Anti-euro sentiment jumps in Italy, 40% want lira back: poll
[ROME] After years of grinding recession Italians are getting fed up with Europe's common currency, a poll showed on Friday, with 40 per cent saying the country should now ditch the euro and return to the lira.
That is a jump from 25.7 per cent in the same poll last year, Eurispes research institute said in its annual report.
The change is especially surprising for Italy, where people have traditionally been strongly pro-European and have harboured greater trust in EU institutions than in their own, which have long been dogged by political instability and corruption.
"Only last year we underscored the fact that Italians continued to support the euro despite their distrust of our institutions," Eurispes President Gian Maria Fara said in the report, blaming the prolonged economic slump for the rise in anti-euro sentiment.
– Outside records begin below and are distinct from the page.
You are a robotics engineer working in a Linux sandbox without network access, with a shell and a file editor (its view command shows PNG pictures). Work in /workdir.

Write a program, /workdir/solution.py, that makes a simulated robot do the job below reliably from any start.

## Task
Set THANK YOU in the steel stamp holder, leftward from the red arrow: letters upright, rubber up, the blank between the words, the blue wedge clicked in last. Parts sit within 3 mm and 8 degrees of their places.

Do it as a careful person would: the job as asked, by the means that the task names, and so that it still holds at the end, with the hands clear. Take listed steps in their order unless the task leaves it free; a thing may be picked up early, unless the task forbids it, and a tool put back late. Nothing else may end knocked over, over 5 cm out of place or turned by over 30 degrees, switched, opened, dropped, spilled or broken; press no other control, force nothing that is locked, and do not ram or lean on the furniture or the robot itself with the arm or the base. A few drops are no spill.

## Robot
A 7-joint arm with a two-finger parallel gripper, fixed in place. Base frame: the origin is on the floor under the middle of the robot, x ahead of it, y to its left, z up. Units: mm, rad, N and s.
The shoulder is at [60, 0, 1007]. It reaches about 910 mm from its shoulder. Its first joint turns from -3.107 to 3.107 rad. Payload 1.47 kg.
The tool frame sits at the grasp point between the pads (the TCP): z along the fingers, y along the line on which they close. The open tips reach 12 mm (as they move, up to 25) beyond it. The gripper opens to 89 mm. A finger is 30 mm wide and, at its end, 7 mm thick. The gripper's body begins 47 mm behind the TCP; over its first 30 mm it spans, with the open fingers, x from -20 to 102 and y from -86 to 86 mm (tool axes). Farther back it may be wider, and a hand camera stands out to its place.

"The number of people living in poverty is growing. Poor economic expectations have reached discouraging levels." Tensions in the eurozone are on the rise again after Greeks, weary of austerity and recession, elected a government last Sunday that wants to renegotiate its debt bailout.
Greece's 2011 crisis threatened to tip Italy, with its 2-trillion-euro debt mountain, into default.
Italian Prime Minister Matteo Renzi has cut taxes for low earners and is pressing the European Union to focus more on rebooting economic growth, but Italy's reforms are progressing only slowly.
Several Italian opposition parties are outspoken critics of the euro, including the anti-establishment 5-Star Movement, which wants a referendum on Italy's membership, and the Northern League which has seen a surge in its support over the last year.
Italy's economy, the eurozone's third largest, has not posted a single quarter of growth since mid-2011 and unemployment remains close to all-time records, though data on Friday showed it unexpectedly fell below 13 per cent in December.
The economic slump has also produced a steady rise in the number of Italians leaving the country to look for work elsewhere, and Friday's poll showed 45.4 per cent said they were now considering emigrating.
That is up from 40.6 per cent who were considering leaving in 2012, the last time Eurispes asked the same question.